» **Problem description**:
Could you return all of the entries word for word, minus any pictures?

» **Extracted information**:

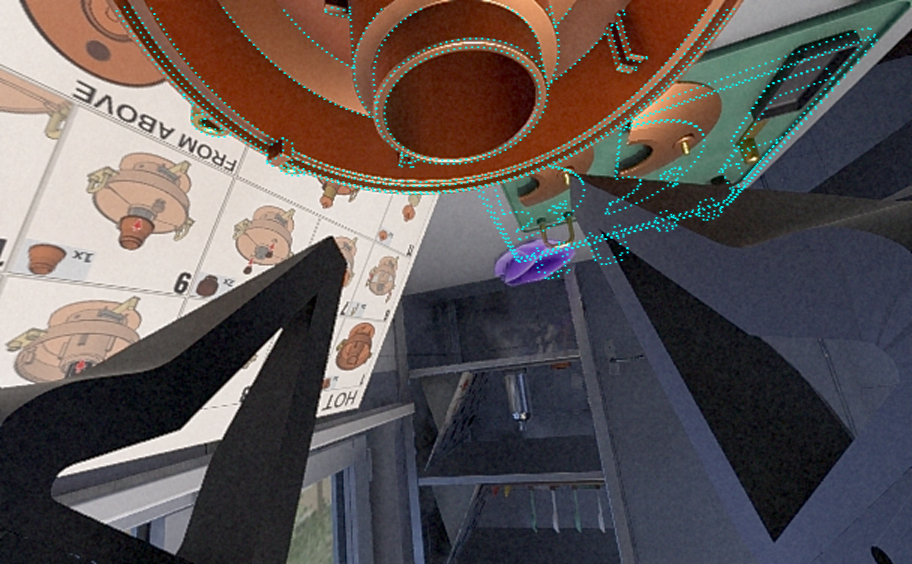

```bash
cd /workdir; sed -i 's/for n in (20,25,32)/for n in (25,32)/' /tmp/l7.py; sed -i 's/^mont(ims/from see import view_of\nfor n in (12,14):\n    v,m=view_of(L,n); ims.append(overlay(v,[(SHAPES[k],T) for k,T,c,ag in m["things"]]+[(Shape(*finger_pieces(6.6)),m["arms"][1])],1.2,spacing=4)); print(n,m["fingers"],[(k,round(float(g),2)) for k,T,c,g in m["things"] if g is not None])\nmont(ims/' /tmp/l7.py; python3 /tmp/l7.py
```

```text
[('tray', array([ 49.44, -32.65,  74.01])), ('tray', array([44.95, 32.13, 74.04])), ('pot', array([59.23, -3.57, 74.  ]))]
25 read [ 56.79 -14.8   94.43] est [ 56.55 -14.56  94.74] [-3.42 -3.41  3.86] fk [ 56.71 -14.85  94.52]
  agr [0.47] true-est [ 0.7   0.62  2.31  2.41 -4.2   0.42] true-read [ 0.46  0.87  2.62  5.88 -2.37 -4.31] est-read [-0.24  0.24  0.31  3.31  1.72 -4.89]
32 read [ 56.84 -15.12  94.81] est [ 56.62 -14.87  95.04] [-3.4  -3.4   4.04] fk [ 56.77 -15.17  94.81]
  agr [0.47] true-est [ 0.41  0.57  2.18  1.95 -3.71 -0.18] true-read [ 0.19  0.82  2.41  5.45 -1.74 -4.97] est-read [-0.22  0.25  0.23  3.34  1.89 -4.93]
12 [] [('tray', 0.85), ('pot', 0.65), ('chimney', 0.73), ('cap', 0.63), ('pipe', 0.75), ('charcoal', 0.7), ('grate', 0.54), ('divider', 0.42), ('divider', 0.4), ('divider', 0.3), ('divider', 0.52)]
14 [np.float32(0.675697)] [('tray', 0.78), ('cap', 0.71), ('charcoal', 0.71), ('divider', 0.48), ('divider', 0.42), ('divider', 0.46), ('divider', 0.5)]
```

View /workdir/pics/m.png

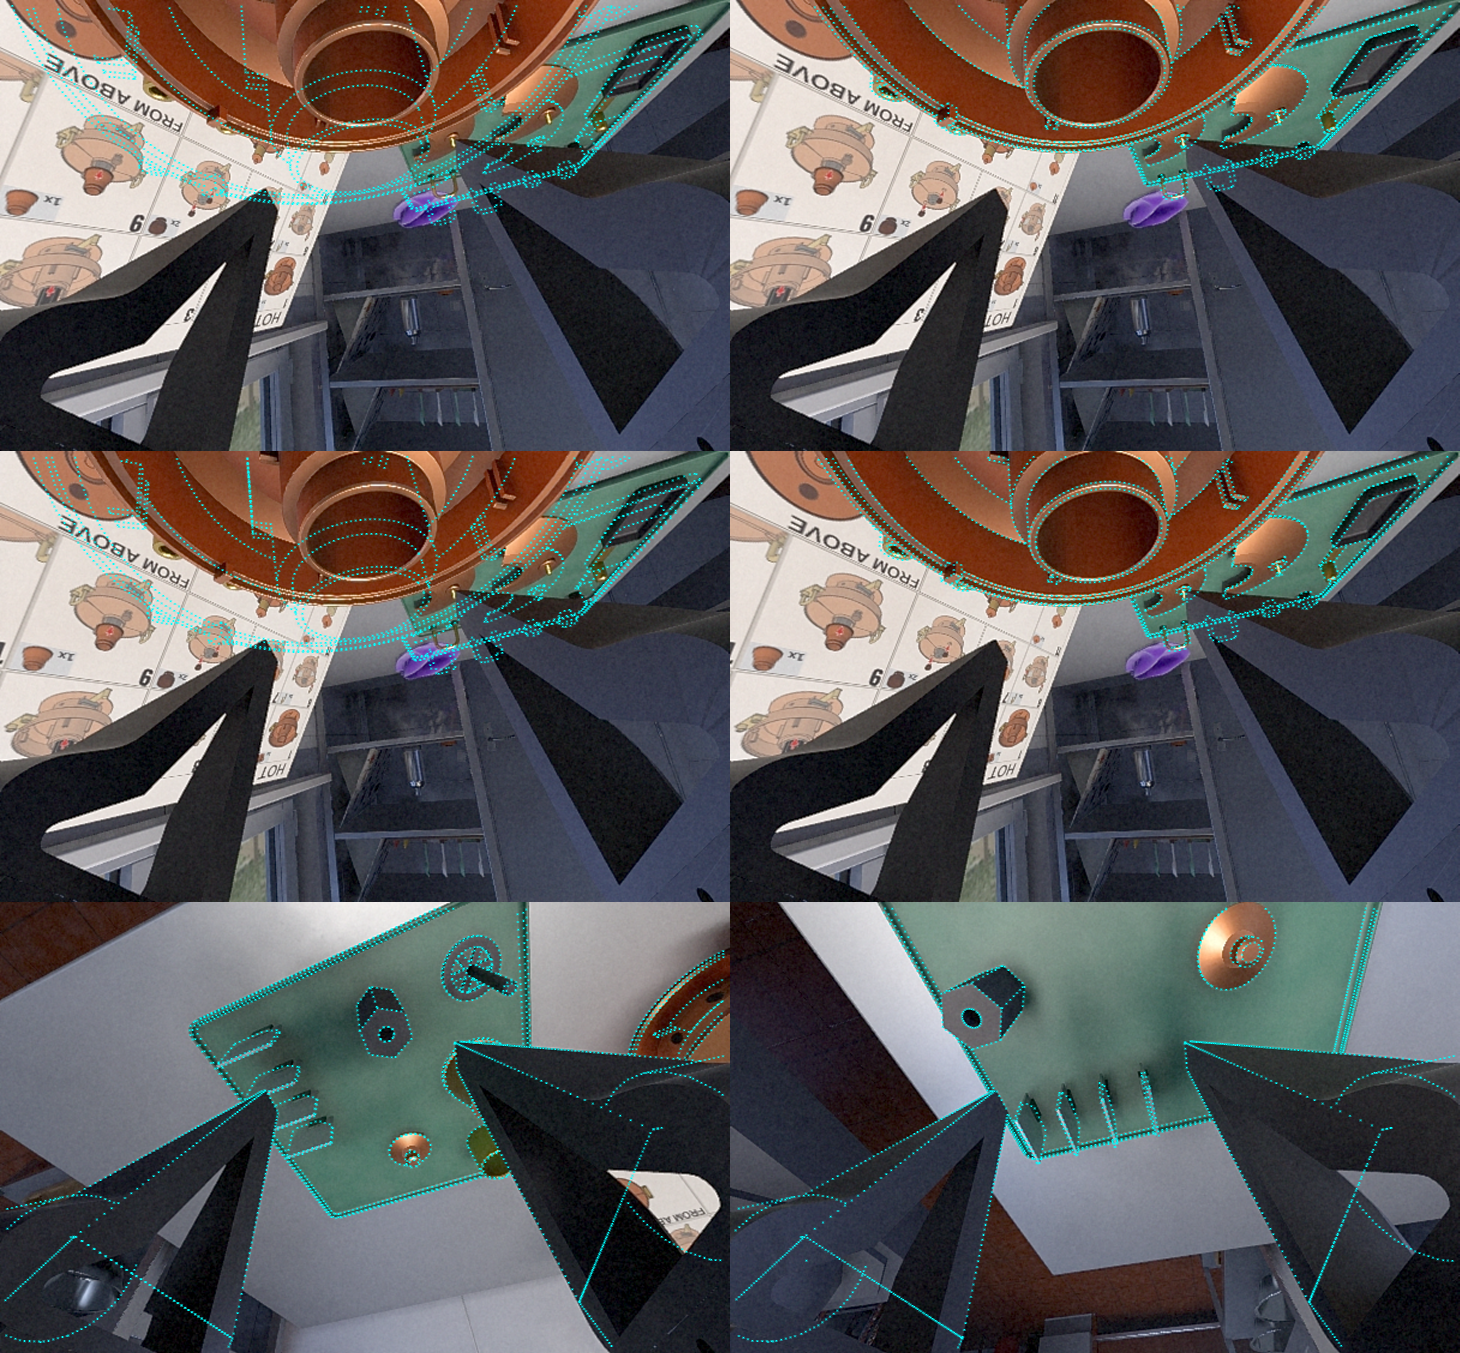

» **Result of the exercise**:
```bash
cd /workdir; sed -i 's/for n in (20,25,32)/for n in (25,32)/' /tmp/l7.py; sed -i 's/^mont(ims/from see import view_of\nfor n in (12,14):\n    v,m=view_of(L,n); ims.append(overlay(v,[(SHAPES[k],T) for k,T,c,ag in m["things"]]+[(Shape(*finger_pieces(6.6)),m["arms"][1])],1.2,spacing=4)); print(n,m["fingers"],[(k,round(float(g),2)) for k,T,c,g in m["things"] if g is not None])\nmont(ims/' /tmp/l7.py; python3 /tmp/l7.py
```

```text
[('tray', array([ 49.44, -32.65,  74.01])), ('tray', array([44.95, 32.13, 74.04])), ('pot', array([59.23, -3.57, 74.  ]))]
25 read [ 56.79 -14.8   94.43] est [ 56.55 -14.56  94.74] [-3.42 -3.41  3.86] fk [ 56.71 -14.85  94.52]
  agr [0.47] true-est [ 0.7   0.62  2.31  2.41 -4.2   0.42] true-read [ 0.46  0.87  2.62  5.88 -2.37 -4.31] est-read [-0.24  0.24  0.31  3.31  1.72 -4.89]
32 read [ 56.84 -15.12  94.81] est [ 56.62 -14.87  95.04] [-3.4  -3.4   4.04] fk [ 56.77 -15.17  94.81]
  agr [0.47] true-est [ 0.41  0.57  2.18  1.95 -3.71 -0.18] true-read [ 0.19  0.82  2.41  5.45 -1.74 -4.97] est-read [-0.22  0.25  0.23  3.34  1.89 -4.93]
12 [] [('tray', 0.85), ('pot', 0.65), ('chimney', 0.73), ('cap', 0.63), ('pipe', 0.75), ('charcoal', 0.7), ('grate', 0.54), ('divider', 0.42), ('divider', 0.4), ('divider', 0.3), ('divider', 0.52)]
14 [np.float32(0.675697)] [('tray', 0.78), ('cap', 0.71), ('charcoal', 0.71), ('divider', 0.48), ('divider', 0.42), ('divider', 0.46), ('divider', 0.5)]
```

View /workdir/pics/m.png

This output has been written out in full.